Because of this necessity of imperialism to support such an “aristocracy”, this paradise for the gentry will still entail massive financial monopolies, only ones that are pointed outward rather than inward. This is necessary to impose the vast rents on the countries within the empire’s sphere of influence, to gorge on ever more labor time and resources. A never-ending primitive accumulation is the sublime American dream they so desire. A stillborn world, one where capitalism’s explicit social relations are suspended in time and the real logic of capital suppressed so as to prevent any threat to those same relations.

  1. Where is the Working Class?

The workers who did not vote, certainly did not move over to Trump’s camp. They largely did not participate. Here we should remember the words of Mike Davis in Prisoners of the American Dream:

In no other capitalist country is mass political abstentionism as fully developed as in the United States, where a ‘silent majority’ of the working class has sat out more than half the elections of the last century.

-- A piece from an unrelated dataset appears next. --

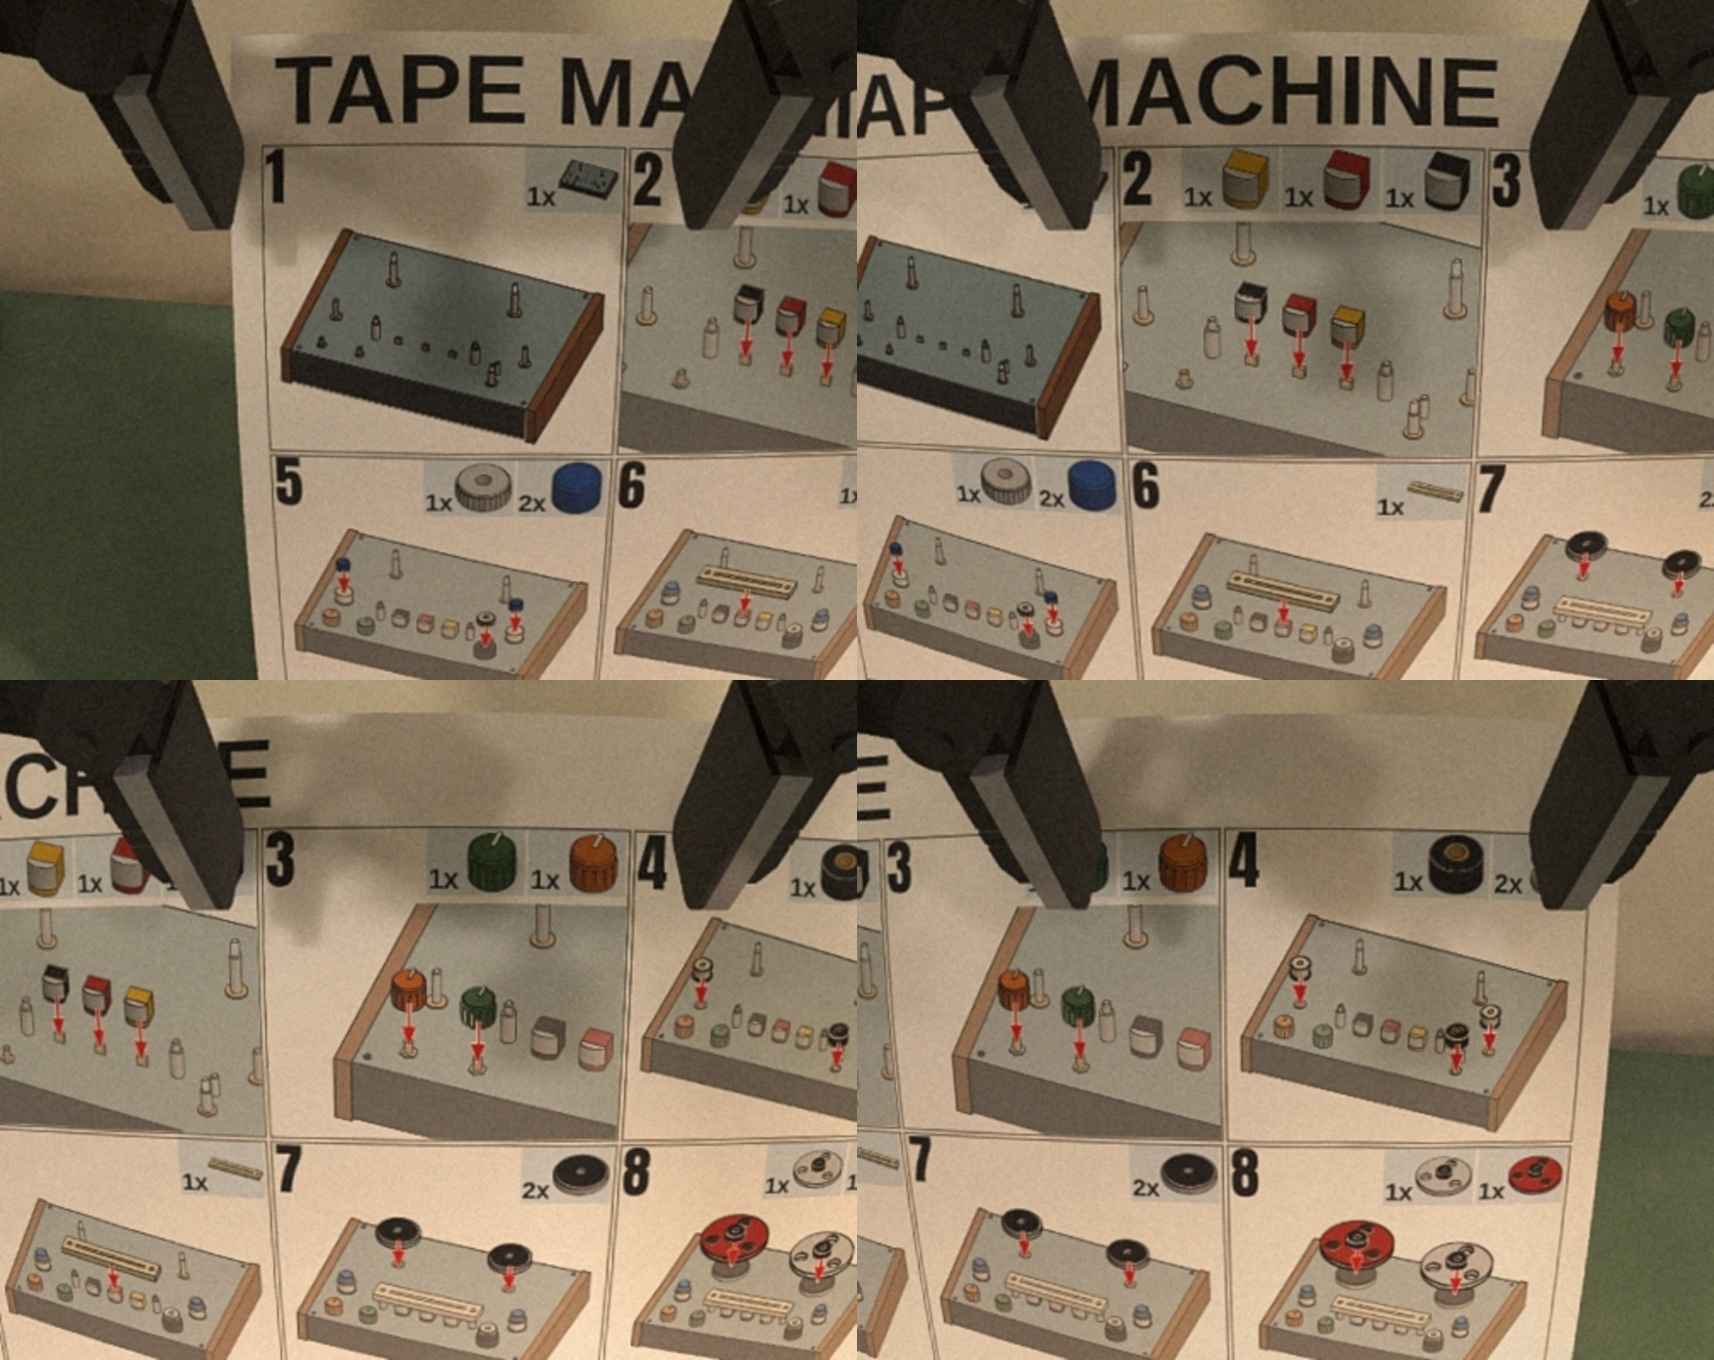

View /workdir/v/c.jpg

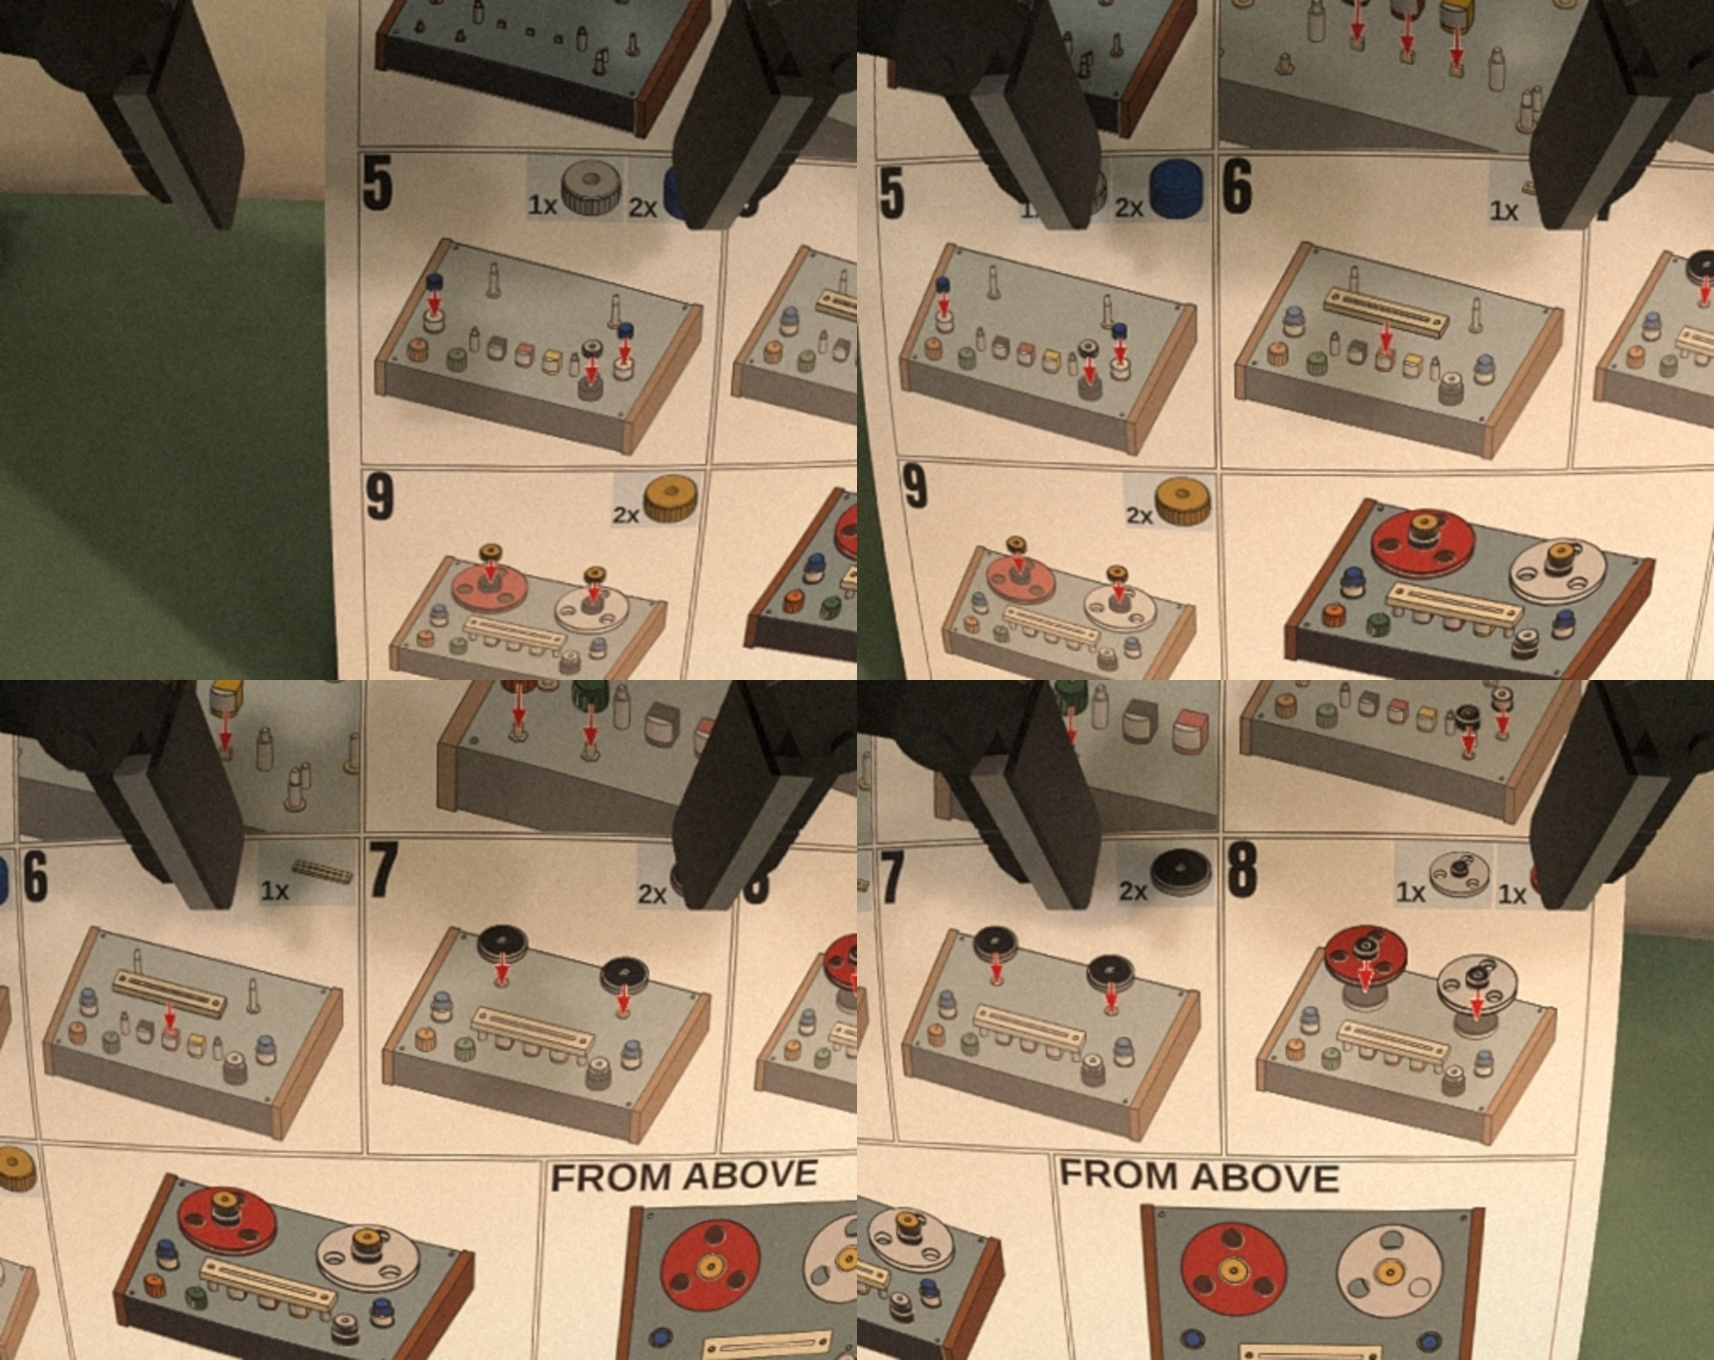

Arguably, this mute, atomized protest is the historical correlative of the striking absence of an independent political party of the proletariat in the country that once invented both the labor party and May Day.

This political disillusionment and disorganisation of the American working class is primarily the product of a decades-long marriage between organised labour and the Democratic Party. A marriage which has brought the American working class to ruin. 

It would be a mistake to tail any kind of Democratic party led “resistance” to the Trump administration. This would simply be another popular front, another opportunity to draw the workers movement into the defence of liberal capitalism. Instead, communists must look to the politically disorganised and disengaged American working class, both native and immigrant, and seek to organise a broad struggle against racism, against patriarchy, and for workers power. Vitally, the American working class needs a party of their own, a socialist labour party that can lead the working class to political power. Only with the triumph of the American working class, and the creation of a new republic, can Trump and the world that created him be relegated to the dustbin of history.